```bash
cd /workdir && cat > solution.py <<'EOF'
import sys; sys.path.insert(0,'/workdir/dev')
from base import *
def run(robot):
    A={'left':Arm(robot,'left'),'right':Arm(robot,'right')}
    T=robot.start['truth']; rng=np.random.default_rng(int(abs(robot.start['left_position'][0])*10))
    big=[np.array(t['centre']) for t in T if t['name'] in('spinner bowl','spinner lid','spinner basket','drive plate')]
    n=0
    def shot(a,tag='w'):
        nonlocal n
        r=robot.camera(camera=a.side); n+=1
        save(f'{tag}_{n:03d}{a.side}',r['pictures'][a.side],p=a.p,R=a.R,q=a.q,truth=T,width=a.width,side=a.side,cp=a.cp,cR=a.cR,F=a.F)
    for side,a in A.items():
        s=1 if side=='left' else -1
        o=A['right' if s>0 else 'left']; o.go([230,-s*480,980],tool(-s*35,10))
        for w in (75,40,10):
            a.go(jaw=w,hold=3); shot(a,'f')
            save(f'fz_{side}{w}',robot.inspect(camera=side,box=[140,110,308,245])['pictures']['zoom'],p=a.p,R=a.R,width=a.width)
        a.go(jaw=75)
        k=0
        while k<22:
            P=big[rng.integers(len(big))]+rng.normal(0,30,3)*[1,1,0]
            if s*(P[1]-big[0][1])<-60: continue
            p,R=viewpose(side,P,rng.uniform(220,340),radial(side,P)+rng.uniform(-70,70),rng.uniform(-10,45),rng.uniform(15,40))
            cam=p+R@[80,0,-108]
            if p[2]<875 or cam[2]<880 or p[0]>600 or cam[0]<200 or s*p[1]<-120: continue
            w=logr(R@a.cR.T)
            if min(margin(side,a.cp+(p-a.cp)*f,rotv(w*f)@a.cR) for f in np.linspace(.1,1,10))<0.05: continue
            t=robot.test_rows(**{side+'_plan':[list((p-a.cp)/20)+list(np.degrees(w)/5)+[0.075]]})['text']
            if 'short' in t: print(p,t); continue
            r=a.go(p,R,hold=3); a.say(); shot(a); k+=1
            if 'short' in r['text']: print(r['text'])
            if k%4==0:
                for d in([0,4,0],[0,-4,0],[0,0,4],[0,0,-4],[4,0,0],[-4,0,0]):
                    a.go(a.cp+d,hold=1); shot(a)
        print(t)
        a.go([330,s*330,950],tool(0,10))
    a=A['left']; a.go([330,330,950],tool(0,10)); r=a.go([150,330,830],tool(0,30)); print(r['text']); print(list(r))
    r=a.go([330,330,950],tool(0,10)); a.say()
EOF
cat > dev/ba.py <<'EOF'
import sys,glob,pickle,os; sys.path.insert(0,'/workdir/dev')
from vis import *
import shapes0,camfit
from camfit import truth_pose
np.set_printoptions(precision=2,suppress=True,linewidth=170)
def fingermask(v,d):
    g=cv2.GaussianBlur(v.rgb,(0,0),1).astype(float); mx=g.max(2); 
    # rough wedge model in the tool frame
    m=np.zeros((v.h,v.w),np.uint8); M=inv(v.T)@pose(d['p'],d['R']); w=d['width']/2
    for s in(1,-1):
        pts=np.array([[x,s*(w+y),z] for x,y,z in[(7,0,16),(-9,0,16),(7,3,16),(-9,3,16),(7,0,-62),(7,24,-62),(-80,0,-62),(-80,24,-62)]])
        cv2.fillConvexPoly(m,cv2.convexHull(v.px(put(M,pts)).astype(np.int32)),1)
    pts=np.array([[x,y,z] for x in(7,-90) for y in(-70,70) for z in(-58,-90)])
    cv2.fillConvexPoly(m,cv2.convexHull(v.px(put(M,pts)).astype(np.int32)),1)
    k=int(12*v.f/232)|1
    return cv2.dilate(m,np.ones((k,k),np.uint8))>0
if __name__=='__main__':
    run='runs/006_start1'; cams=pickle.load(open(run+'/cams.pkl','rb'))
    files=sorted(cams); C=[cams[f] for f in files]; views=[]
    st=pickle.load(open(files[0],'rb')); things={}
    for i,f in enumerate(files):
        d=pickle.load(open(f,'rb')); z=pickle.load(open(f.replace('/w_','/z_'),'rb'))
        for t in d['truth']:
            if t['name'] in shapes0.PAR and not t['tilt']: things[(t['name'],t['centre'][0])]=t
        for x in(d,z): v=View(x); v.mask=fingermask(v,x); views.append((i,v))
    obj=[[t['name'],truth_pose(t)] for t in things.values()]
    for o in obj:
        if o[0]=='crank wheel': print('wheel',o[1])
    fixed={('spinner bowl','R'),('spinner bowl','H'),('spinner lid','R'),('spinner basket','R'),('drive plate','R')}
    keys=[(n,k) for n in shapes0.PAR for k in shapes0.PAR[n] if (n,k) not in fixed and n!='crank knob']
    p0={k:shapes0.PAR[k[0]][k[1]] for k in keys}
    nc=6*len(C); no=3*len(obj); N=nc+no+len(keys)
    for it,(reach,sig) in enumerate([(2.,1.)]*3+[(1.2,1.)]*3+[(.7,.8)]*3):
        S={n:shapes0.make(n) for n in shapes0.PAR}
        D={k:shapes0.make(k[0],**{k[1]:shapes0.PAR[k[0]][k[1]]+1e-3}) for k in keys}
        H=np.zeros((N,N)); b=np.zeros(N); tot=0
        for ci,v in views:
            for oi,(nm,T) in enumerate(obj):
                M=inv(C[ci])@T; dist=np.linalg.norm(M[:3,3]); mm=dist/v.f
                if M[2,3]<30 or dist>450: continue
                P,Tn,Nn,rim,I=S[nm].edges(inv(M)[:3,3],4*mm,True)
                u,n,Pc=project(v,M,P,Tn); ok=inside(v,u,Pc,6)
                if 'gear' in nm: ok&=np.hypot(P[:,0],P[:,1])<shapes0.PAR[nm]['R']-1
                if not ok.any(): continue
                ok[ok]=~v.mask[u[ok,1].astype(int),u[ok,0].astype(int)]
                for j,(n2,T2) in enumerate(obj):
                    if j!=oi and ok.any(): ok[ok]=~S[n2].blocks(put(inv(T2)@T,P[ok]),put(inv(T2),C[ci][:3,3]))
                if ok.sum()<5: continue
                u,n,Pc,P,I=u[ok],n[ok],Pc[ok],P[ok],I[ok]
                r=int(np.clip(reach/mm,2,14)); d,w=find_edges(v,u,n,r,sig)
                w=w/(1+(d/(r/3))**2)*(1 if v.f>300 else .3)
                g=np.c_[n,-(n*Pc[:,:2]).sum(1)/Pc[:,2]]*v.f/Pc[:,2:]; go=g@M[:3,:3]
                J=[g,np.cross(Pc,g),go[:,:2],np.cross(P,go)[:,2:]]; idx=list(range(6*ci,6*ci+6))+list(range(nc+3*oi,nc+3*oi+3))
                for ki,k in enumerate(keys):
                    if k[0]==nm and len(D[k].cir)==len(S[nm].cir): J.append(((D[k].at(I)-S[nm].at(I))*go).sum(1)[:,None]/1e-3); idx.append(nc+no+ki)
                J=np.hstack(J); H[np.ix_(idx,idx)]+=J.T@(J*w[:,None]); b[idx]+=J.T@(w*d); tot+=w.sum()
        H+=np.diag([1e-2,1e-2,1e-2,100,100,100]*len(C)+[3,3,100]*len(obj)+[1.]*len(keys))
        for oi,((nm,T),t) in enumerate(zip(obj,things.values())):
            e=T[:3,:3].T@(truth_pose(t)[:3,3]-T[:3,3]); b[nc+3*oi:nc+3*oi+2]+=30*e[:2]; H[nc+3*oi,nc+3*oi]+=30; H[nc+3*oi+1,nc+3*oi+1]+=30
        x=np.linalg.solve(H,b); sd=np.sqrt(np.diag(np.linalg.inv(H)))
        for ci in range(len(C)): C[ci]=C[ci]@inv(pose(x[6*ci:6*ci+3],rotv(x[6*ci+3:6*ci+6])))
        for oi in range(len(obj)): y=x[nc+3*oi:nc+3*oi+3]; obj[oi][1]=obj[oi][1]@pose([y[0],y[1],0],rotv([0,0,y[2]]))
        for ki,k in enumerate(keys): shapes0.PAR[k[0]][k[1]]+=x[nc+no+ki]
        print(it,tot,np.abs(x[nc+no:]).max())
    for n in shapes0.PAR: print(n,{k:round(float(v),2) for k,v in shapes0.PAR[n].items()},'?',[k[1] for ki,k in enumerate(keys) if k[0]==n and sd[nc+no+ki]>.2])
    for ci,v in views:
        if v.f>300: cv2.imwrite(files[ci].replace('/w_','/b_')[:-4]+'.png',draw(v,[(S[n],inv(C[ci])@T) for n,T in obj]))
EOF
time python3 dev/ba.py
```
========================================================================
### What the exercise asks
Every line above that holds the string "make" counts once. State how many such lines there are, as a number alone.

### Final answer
2